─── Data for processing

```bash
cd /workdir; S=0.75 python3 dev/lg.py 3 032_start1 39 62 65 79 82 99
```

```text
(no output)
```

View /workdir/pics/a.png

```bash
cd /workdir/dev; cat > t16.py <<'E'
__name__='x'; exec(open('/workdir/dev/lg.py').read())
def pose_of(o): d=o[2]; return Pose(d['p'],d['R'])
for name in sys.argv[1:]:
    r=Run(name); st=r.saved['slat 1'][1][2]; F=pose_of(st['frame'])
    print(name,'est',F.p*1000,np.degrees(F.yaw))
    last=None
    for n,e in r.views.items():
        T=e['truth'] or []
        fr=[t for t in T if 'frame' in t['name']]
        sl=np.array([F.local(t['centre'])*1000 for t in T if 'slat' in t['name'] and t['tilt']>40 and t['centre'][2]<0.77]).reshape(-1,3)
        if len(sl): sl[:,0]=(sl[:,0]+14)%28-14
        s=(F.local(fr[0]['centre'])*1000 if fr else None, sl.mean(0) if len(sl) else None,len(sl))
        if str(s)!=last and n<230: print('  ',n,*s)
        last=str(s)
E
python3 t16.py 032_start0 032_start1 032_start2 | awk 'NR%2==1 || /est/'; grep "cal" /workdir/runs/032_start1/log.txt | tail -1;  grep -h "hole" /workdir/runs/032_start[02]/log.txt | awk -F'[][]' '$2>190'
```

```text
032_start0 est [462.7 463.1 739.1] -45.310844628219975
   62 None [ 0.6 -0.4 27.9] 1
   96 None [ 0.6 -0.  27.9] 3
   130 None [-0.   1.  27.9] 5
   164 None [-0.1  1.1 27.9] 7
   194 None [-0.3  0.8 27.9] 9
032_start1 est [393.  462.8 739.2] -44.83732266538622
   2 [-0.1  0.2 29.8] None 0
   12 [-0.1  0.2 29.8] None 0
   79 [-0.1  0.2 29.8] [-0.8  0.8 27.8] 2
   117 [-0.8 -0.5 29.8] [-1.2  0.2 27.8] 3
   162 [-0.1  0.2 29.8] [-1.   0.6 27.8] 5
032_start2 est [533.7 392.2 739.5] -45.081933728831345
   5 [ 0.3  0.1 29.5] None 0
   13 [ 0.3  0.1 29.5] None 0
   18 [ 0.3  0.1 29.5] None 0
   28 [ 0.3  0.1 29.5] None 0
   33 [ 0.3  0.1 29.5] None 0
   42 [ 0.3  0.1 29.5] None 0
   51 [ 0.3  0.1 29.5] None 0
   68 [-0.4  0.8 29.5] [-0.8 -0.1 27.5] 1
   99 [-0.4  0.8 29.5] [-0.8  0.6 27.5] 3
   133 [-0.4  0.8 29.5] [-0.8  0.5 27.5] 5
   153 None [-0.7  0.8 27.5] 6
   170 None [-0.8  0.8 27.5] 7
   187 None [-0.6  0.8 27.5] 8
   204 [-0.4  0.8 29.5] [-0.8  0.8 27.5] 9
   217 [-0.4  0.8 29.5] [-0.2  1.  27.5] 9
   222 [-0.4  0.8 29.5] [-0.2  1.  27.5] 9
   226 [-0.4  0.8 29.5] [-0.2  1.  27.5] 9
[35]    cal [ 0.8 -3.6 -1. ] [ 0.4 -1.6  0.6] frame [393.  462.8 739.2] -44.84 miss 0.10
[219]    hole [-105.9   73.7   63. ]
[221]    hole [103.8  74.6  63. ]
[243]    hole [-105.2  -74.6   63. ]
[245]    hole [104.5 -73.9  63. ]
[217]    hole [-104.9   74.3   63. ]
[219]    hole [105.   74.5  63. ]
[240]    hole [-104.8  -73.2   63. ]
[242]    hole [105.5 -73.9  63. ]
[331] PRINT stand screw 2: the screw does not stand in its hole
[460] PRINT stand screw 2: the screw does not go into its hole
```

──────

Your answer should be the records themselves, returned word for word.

```bash
cd /workdir; S=0.75 python3 dev/lg.py 3 032_start1 39 62 65 79 82 99
```

```text
(no output)
```

View /workdir/pics/a.png

```bash
cd /workdir/dev; cat > t16.py <<'E'
__name__='x'; exec(open('/workdir/dev/lg.py').read())
def pose_of(o): d=o[2]; return Pose(d['p'],d['R'])
for name in sys.argv[1:]:
    r=Run(name); st=r.saved['slat 1'][1][2]; F=pose_of(st['frame'])
    print(name,'est',F.p*1000,np.degrees(F.yaw))
    last=None
    for n,e in r.views.items():
        T=e['truth'] or []
        fr=[t for t in T if 'frame' in t['name']]
        sl=np.array([F.local(t['centre'])*1000 for t in T if 'slat' in t['name'] and t['tilt']>40 and t['centre'][2]<0.77]).reshape(-1,3)
        if len(sl): sl[:,0]=(sl[:,0]+14)%28-14
        s=(F.local(fr[0]['centre'])*1000 if fr else None, sl.mean(0) if len(sl) else None,len(sl))
        if str(s)!=last and n<230: print('  ',n,*s)
        last=str(s)
E
python3 t16.py 032_start0 032_start1 032_start2 | awk 'NR%2==1 || /est/'; grep "cal" /workdir/runs/032_start1/log.txt | tail -1;  grep -h "hole" /workdir/runs/032_start[02]/log.txt | awk -F'[][]' '$2>190'
```

```text
032_start0 est [462.7 463.1 739.1] -45.310844628219975
   62 None [ 0.6 -0.4 27.9] 1
   96 None [ 0.6 -0.  27.9] 3
   130 None [-0.   1.  27.9] 5
   164 None [-0.1  1.1 27.9] 7
   194 None [-0.3  0.8 27.9] 9
032_start1 est [393.  462.8 739.2] -44.83732266538622
   2 [-0.1  0.2 29.8] None 0
   12 [-0.1  0.2 29.8] None 0
   79 [-0.1  0.2 29.8] [-0.8  0.8 27.8] 2
   117 [-0.8 -0.5 29.8] [-1.2  0.2 27.8] 3
   162 [-0.1  0.2 29.8] [-1.   0.6 27.8] 5
032_start2 est [533.7 392.2 739.5] -45.081933728831345
   5 [ 0.3  0.1 29.5] None 0
   13 [ 0.3  0.1 29.5] None 0
   18 [ 0.3  0.1 29.5] None 0
   28 [ 0.3  0.1 29.5] None 0
   33 [ 0.3  0.1 29.5] None 0
   42 [ 0.3  0.1 29.5] None 0
   51 [ 0.3  0.1 29.5] None 0
   68 [-0.4  0.8 29.5] [-0.8 -0.1 27.5] 1
   99 [-0.4  0.8 29.5] [-0.8  0.6 27.5] 3
   133 [-0.4  0.8 29.5] [-0.8  0.5 27.5] 5
   153 None [-0.7  0.8 27.5] 6
   170 None [-0.8  0.8 27.5] 7
   187 None [-0.6  0.8 27.5] 8
   204 [-0.4  0.8 29.5] [-0.8  0.8 27.5] 9
   217 [-0.4  0.8 29.5] [-0.2  1.  27.5] 9
   222 [-0.4  0.8 29.5] [-0.2  1.  27.5] 9
   226 [-0.4  0.8 29.5] [-0.2  1.  27.5] 9
[35]    cal [ 0.8 -3.6 -1. ] [ 0.4 -1.6  0.6] frame [393.  462.8 739.2] -44.84 miss 0.10
[219]    hole [-105.9   73.7   63. ]
[221]    hole [103.8  74.6  63. ]
[243]    hole [-105.2  -74.6   63. ]
[245]    hole [104.5 -73.9  63. ]
[217]    hole [-104.9   74.3   63. ]
[219]    hole [105.   74.5  63. ]
[240]    hole [-104.8  -73.2   63. ]
[242]    hole [105.5 -73.9  63. ]
[331] PRINT stand screw 2: the screw does not stand in its hole
[460] PRINT stand screw 2: the screw does not go into its hole
```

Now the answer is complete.